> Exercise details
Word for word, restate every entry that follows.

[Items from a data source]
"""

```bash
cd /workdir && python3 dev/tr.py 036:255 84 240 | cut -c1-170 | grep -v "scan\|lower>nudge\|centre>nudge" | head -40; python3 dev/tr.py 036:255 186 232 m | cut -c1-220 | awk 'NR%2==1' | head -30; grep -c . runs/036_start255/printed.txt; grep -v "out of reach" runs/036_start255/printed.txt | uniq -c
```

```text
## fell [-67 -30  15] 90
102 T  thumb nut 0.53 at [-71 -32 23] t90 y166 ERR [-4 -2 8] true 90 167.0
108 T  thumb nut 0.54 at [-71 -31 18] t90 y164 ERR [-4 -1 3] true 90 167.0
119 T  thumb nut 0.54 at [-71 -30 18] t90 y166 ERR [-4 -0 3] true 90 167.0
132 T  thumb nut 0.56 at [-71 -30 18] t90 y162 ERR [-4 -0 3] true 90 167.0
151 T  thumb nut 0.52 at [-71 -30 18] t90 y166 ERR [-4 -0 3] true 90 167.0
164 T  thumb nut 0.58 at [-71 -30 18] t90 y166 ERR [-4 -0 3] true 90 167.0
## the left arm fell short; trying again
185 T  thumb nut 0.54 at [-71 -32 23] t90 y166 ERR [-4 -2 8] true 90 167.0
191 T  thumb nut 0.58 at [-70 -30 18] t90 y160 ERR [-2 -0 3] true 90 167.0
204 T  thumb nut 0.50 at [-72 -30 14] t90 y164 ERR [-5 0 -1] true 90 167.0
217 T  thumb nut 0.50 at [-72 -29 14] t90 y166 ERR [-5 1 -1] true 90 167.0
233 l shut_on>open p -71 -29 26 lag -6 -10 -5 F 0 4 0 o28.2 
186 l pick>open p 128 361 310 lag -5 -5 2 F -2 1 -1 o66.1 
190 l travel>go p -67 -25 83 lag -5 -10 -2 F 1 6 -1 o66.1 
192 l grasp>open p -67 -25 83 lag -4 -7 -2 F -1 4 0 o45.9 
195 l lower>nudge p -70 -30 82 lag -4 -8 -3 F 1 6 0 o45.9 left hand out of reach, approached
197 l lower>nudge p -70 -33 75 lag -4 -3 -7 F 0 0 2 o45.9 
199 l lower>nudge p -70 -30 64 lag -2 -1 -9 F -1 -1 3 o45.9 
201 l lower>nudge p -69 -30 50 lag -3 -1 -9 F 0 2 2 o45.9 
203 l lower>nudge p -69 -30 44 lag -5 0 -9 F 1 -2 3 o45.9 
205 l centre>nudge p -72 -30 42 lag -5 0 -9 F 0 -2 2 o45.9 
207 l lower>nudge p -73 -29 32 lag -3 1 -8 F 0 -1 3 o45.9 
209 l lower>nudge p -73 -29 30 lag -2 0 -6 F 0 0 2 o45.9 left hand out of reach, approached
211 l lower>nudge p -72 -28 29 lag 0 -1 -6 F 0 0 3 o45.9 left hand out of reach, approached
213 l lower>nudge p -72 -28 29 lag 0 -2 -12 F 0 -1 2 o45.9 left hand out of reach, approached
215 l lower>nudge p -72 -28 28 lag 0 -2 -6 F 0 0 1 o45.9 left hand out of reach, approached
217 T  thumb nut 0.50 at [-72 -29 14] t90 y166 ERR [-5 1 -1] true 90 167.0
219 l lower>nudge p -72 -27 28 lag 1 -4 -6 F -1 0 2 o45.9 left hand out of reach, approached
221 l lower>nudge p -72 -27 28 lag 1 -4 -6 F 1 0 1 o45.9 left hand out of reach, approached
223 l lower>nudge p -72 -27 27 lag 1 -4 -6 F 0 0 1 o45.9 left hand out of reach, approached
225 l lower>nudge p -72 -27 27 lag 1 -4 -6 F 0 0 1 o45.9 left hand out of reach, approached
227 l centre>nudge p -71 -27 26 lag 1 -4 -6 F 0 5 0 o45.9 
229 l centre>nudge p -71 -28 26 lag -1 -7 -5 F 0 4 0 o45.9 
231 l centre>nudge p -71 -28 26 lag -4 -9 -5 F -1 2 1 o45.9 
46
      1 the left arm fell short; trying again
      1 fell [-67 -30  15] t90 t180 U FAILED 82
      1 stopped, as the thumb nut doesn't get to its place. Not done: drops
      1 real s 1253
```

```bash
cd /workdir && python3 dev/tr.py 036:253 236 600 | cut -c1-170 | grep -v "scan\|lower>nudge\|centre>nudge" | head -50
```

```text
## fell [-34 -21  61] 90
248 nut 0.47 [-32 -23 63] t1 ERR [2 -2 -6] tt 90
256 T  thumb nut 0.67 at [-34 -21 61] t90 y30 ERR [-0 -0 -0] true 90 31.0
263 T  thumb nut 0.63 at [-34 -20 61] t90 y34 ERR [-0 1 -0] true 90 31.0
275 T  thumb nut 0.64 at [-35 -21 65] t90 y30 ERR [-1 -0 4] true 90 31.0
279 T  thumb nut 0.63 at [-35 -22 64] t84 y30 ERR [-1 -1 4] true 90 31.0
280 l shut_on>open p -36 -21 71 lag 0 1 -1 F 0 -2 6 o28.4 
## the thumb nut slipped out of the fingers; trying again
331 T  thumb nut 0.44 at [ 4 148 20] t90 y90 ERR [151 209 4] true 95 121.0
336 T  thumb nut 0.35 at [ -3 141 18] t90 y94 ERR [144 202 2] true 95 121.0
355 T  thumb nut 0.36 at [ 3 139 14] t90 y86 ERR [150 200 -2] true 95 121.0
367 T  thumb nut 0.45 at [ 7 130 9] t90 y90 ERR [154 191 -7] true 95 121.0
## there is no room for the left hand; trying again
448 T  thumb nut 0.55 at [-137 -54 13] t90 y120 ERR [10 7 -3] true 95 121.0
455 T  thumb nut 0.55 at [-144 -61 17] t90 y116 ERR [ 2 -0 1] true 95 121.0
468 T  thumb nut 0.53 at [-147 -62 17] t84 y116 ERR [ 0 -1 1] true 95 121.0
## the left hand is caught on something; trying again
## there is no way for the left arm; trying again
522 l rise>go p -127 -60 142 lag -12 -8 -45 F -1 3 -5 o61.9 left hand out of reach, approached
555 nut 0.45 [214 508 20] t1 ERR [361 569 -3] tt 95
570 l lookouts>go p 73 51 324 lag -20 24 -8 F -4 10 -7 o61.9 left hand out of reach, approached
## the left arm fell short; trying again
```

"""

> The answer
```bash
cd /workdir && python3 dev/tr.py 036:255 84 240 | cut -c1-170 | grep -v "scan\|lower>nudge\|centre>nudge" | head -40; python3 dev/tr.py 036:255 186 232 m | cut -c1-220 | awk 'NR%2==1' | head -30; grep -c . runs/036_start255/printed.txt; grep -v "out of reach" runs/036_start255/printed.txt | uniq -c
```

```text
## fell [-67 -30  15] 90
102 T  thumb nut 0.53 at [-71 -32 23] t90 y166 ERR [-4 -2 8] true 90 167.0
108 T  thumb nut 0.54 at [-71 -31 18] t90 y164 ERR [-4 -1 3] true 90 167.0
119 T  thumb nut 0.54 at [-71 -30 18] t90 y166 ERR [-4 -0 3] true 90 167.0
132 T  thumb nut 0.56 at [-71 -30 18] t90 y162 ERR [-4 -0 3] true 90 167.0
151 T  thumb nut 0.52 at [-71 -30 18] t90 y166 ERR [-4 -0 3] true 90 167.0
164 T  thumb nut 0.58 at [-71 -30 18] t90 y166 ERR [-4 -0 3] true 90 167.0
## the left arm fell short; trying again
185 T  thumb nut 0.54 at [-71 -32 23] t90 y166 ERR [-4 -2 8] true 90 167.0
191 T  thumb nut 0.58 at [-70 -30 18] t90 y160 ERR [-2 -0 3] true 90 167.0
204 T  thumb nut 0.50 at [-72 -30 14] t90 y164 ERR [-5 0 -1] true 90 167.0
217 T  thumb nut 0.50 at [-72 -29 14] t90 y166 ERR [-5 1 -1] true 90 167.0
233 l shut_on>open p -71 -29 26 lag -6 -10 -5 F 0 4 0 o28.2 
186 l pick>open p 128 361 310 lag -5 -5 2 F -2 1 -1 o66.1 
190 l travel>go p -67 -25 83 lag -5 -10 -2 F 1 6 -1 o66.1 
192 l grasp>open p -67 -25 83 lag -4 -7 -2 F -1 4 0 o45.9 
195 l lower>nudge p -70 -30 82 lag -4 -8 -3 F 1 6 0 o45.9 left hand out of reach, approached
197 l lower>nudge p -70 -33 75 lag -4 -3 -7 F 0 0 2 o45.9 
199 l lower>nudge p -70 -30 64 lag -2 -1 -9 F -1 -1 3 o45.9 
201 l lower>nudge p -69 -30 50 lag -3 -1 -9 F 0 2 2 o45.9 
203 l lower>nudge p -69 -30 44 lag -5 0 -9 F 1 -2 3 o45.9 
205 l centre>nudge p -72 -30 42 lag -5 0 -9 F 0 -2 2 o45.9 
207 l lower>nudge p -73 -29 32 lag -3 1 -8 F 0 -1 3 o45.9 
209 l lower>nudge p -73 -29 30 lag -2 0 -6 F 0 0 2 o45.9 left hand out of reach, approached
211 l lower>nudge p -72 -28 29 lag 0 -1 -6 F 0 0 3 o45.9 left hand out of reach, approached
213 l lower>nudge p -72 -28 29 lag 0 -2 -12 F 0 -1 2 o45.9 left hand out of reach, approached
215 l lower>nudge p -72 -28 28 lag 0 -2 -6 F 0 0 1 o45.9 left hand out of reach, approached
217 T  thumb nut 0.50 at [-72 -29 14] t90 y166 ERR [-5 1 -1] true 90 167.0
219 l lower>nudge p -72 -27 28 lag 1 -4 -6 F -1 0 2 o45.9 left hand out of reach, approached
221 l lower>nudge p -72 -27 28 lag 1 -4 -6 F 1 0 1 o45.9 left hand out of reach, approached
223 l lower>nudge p -72 -27 27 lag 1 -4 -6 F 0 0 1 o45.9 left hand out of reach, approached
225 l lower>nudge p -72 -27 27 lag 1 -4 -6 F 0 0 1 o45.9 left hand out of reach, approached
227 l centre>nudge p -71 -27 26 lag 1 -4 -6 F 0 5 0 o45.9 
229 l centre>nudge p -71 -28 26 lag -1 -7 -5 F 0 4 0 o45.9 
231 l centre>nudge p -71 -28 26 lag -4 -9 -5 F -1 2 1 o45.9 
46
      1 the left arm fell short; trying again
      1 fell [-67 -30  15] t90 t180 U FAILED 82
      1 stopped, as the thumb nut doesn't get to its place. Not done: drops
      1 real s 1253
```

```bash
cd /workdir && python3 dev/tr.py 036:253 236 600 | cut -c1-170 | grep -v "scan\|lower>nudge\|centre>nudge" | head -50
```

```text
## fell [-34 -21  61] 90
248 nut 0.47 [-32 -23 63] t1 ERR [2 -2 -6] tt 90
256 T  thumb nut 0.67 at [-34 -21 61] t90 y30 ERR [-0 -0 -0] true 90 31.0
263 T  thumb nut 0.63 at [-34 -20 61] t90 y34 ERR [-0 1 -0] true 90 31.0
275 T  thumb nut 0.64 at [-35 -21 65] t90 y30 ERR [-1 -0 4] true 90 31.0
279 T  thumb nut 0.63 at [-35 -22 64] t84 y30 ERR [-1 -1 4] true 90 31.0
280 l shut_on>open p -36 -21 71 lag 0 1 -1 F 0 -2 6 o28.4 
## the thumb nut slipped out of the fingers; trying again
331 T  thumb nut 0.44 at [ 4 148 20] t90 y90 ERR [151 209 4] true 95 121.0
336 T  thumb nut 0.35 at [ -3 141 18] t90 y94 ERR [144 202 2] true 95 121.0
355 T  thumb nut 0.36 at [ 3 139 14] t90 y86 ERR [150 200 -2] true 95 121.0
367 T  thumb nut 0.45 at [ 7 130 9] t90 y90 ERR [154 191 -7] true 95 121.0
## there is no room for the left hand; trying again
448 T  thumb nut 0.55 at [-137 -54 13] t90 y120 ERR [10 7 -3] true 95 121.0
455 T  thumb nut 0.55 at [-144 -61 17] t90 y116 ERR [ 2 -0 1] true 95 121.0
468 T  thumb nut 0.53 at [-147 -62 17] t84 y116 ERR [ 0 -1 1] true 95 121.0
## the left hand is caught on something; trying again
## there is no way for the left arm; trying again
522 l rise>go p -127 -60 142 lag -12 -8 -45 F -1 3 -5 o61.9 left hand out of reach, approached
555 nut 0.45 [214 508 20] t1 ERR [361 569 -3] tt 95
570 l lookouts>go p 73 51 324 lag -20 24 -8 F -4 10 -7 o61.9 left hand out of reach, approached
## the left arm fell short; trying again
```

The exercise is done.